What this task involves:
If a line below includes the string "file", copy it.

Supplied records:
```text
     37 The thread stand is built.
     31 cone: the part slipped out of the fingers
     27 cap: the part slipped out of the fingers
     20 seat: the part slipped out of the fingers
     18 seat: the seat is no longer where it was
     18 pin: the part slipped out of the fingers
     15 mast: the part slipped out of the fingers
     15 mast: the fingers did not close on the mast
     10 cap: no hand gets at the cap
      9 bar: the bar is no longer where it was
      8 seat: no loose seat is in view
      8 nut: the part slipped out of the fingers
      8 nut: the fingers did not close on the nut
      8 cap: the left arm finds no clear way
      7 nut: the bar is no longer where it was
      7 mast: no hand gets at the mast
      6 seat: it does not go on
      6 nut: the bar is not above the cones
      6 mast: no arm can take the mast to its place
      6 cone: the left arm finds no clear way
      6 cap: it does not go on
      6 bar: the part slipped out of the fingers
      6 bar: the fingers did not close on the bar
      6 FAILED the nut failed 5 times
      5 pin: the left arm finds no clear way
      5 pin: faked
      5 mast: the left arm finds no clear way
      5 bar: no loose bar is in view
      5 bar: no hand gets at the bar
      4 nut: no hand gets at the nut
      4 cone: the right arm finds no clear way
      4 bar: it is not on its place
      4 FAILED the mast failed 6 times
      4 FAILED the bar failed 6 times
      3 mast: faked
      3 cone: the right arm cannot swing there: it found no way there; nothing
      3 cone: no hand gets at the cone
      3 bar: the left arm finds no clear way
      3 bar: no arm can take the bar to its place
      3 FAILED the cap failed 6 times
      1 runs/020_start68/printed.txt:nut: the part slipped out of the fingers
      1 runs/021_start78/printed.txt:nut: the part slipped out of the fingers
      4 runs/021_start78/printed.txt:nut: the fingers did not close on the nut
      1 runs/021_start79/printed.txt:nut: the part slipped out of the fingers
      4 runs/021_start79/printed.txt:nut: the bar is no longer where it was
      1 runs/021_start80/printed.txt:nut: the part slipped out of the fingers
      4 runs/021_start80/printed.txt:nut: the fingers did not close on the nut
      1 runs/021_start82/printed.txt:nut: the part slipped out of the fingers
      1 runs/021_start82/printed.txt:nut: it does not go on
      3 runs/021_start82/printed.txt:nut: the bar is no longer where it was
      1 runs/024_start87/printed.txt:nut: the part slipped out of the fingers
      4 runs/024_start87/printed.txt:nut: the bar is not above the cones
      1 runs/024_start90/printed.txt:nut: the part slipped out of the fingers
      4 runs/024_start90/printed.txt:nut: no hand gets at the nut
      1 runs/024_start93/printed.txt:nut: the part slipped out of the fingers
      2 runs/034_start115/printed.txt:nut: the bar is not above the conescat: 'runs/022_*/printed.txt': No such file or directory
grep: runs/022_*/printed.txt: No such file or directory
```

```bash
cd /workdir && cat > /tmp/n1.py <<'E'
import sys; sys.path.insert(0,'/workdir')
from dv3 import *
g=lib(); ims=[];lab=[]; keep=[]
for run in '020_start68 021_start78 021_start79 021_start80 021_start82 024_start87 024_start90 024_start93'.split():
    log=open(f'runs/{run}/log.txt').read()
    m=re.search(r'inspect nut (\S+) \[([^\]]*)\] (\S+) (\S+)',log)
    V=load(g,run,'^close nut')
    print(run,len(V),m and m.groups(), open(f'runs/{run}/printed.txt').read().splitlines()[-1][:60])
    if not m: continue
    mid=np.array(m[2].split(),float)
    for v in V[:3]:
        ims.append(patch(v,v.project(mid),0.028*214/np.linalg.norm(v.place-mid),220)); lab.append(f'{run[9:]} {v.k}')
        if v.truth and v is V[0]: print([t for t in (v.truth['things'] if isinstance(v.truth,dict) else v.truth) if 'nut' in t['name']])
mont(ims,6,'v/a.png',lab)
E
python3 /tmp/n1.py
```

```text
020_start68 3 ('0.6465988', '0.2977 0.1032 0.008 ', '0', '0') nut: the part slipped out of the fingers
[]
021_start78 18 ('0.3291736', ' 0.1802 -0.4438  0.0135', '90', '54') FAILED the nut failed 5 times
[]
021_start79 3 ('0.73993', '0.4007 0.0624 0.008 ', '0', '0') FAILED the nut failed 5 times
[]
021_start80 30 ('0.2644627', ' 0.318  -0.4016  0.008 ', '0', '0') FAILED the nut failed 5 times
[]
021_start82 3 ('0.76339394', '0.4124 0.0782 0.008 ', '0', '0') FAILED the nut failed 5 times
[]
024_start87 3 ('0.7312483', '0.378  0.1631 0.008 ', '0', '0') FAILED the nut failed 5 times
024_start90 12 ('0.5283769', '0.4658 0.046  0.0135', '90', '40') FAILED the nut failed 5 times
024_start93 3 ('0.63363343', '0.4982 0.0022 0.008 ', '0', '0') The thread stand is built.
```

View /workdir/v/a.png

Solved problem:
      2 runs/034_start115/printed.txt:nut: the bar is not above the conescat: 'runs/022_*/printed.txt': No such file or directory
grep: runs/022_*/printed.txt: No such file or directory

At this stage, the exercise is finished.